Similarly, on Liebig and Hermann Kolbe, a contemporary organic chemist of similar reputation, J. P. Phillips of the University of Louisville Department of Chemistry wrote "...that the polemical outbursts for which Liebig and Kolbe were famous were not mere episodes in low comedy but a reasonably consistent defense of the conservative position that organic theory must develop from experiment alone." Following Liebig's death, Jacob Volhard, head of the group publishing the Annalen in 1878, altered the policies of the journal to only accept and print finished research papers not already printed elsewhere and "to exclude articles of a polemical nature".

== History ==
The history of Liebigs Annalen started with the monthly Magazin für Pharmacie und die dahin einschlagenden Wissenschaften, a work printed in Lemgo and Heidelberg (later exclusively in Heidelberg), edited by professor of pharmacy Philipp Lorenz Geiger, that Justus von Liebig joined in 1831 as co-editor.
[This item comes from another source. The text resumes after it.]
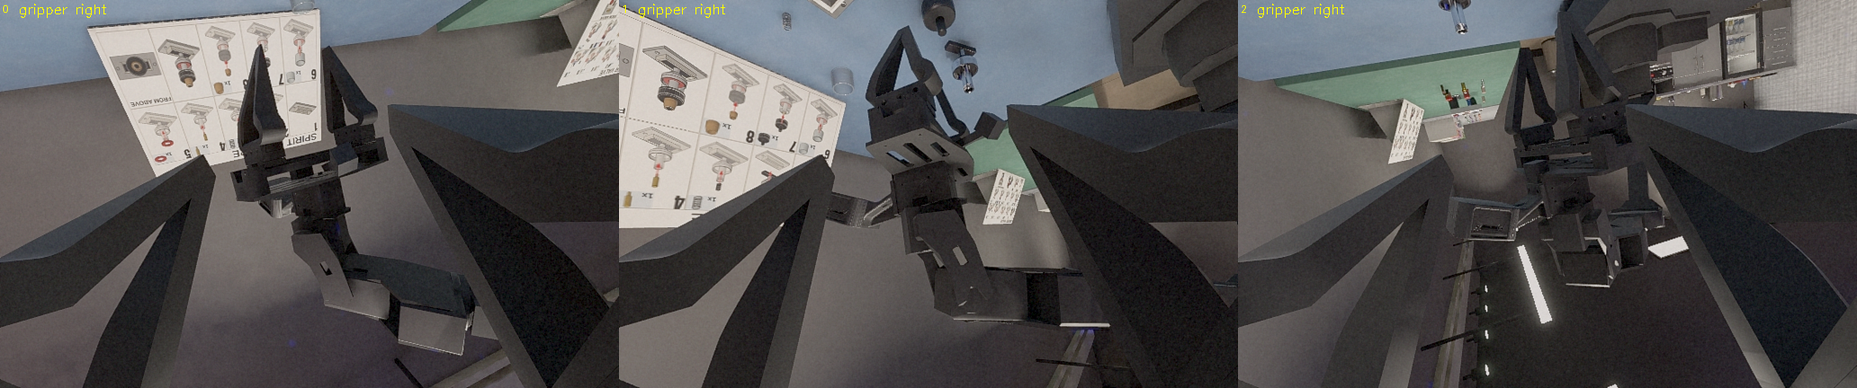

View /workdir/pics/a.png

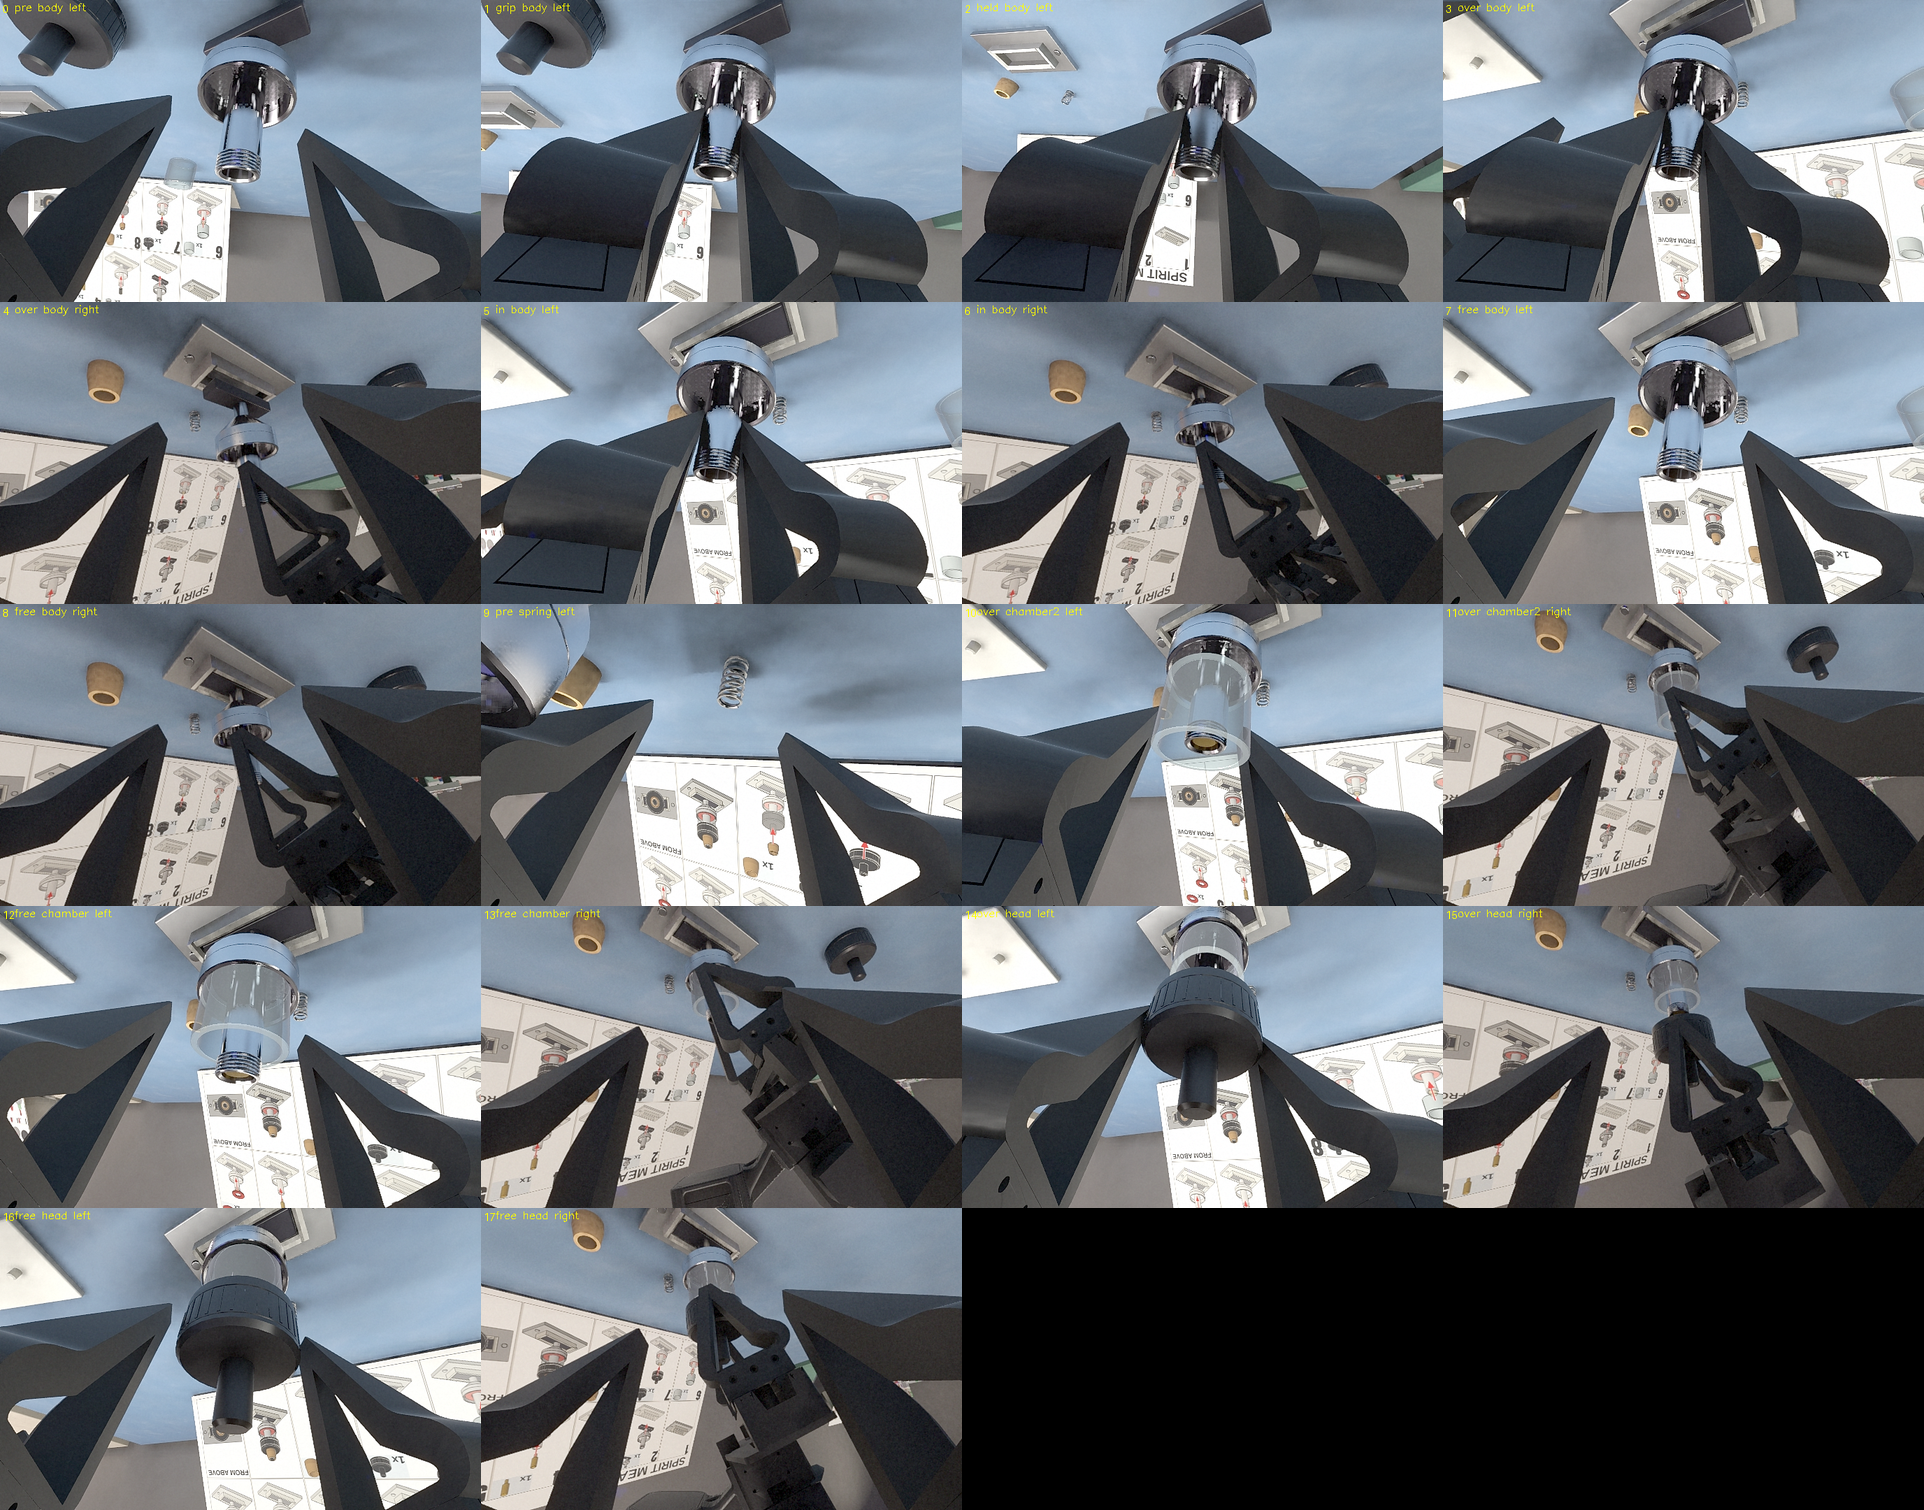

The name was changed by the end of 1831 to Magazin für Pharmacie und Experimentalkritik, in the following year merged with the Archiv der Pharmazie, then known as the Archiv des Apothekervereins im nördlichen Teutschland, edited by Rudolph Brandes. In 1834, the Neues Journal der Pharmazie fur Arzte, Apotheker und Chemiker was merged with the Annalen, resulting in a brief period wherein there were 4 editors: Liebig, Brandes, Geiger, and Johann Trommsdorff. The first volume of the journal after the merger included papers from several well-known names in chemistry, including Jöns Jacob Berzelius and Joseph Louis Gay-Lussac, not to mention Liebig himself. Brandes withdrew from the journal in 1835 due to disagreements with Liebig, going on to publish the Archiv der Pharmazie independently; Annalen der Pharmacie was renamed to Annalen der Chemie und Pharmacie on the publication of volume 33 in 1840 in an effort to be more inclusive of the related fields of research in chemistry and thus broaden the potential audience.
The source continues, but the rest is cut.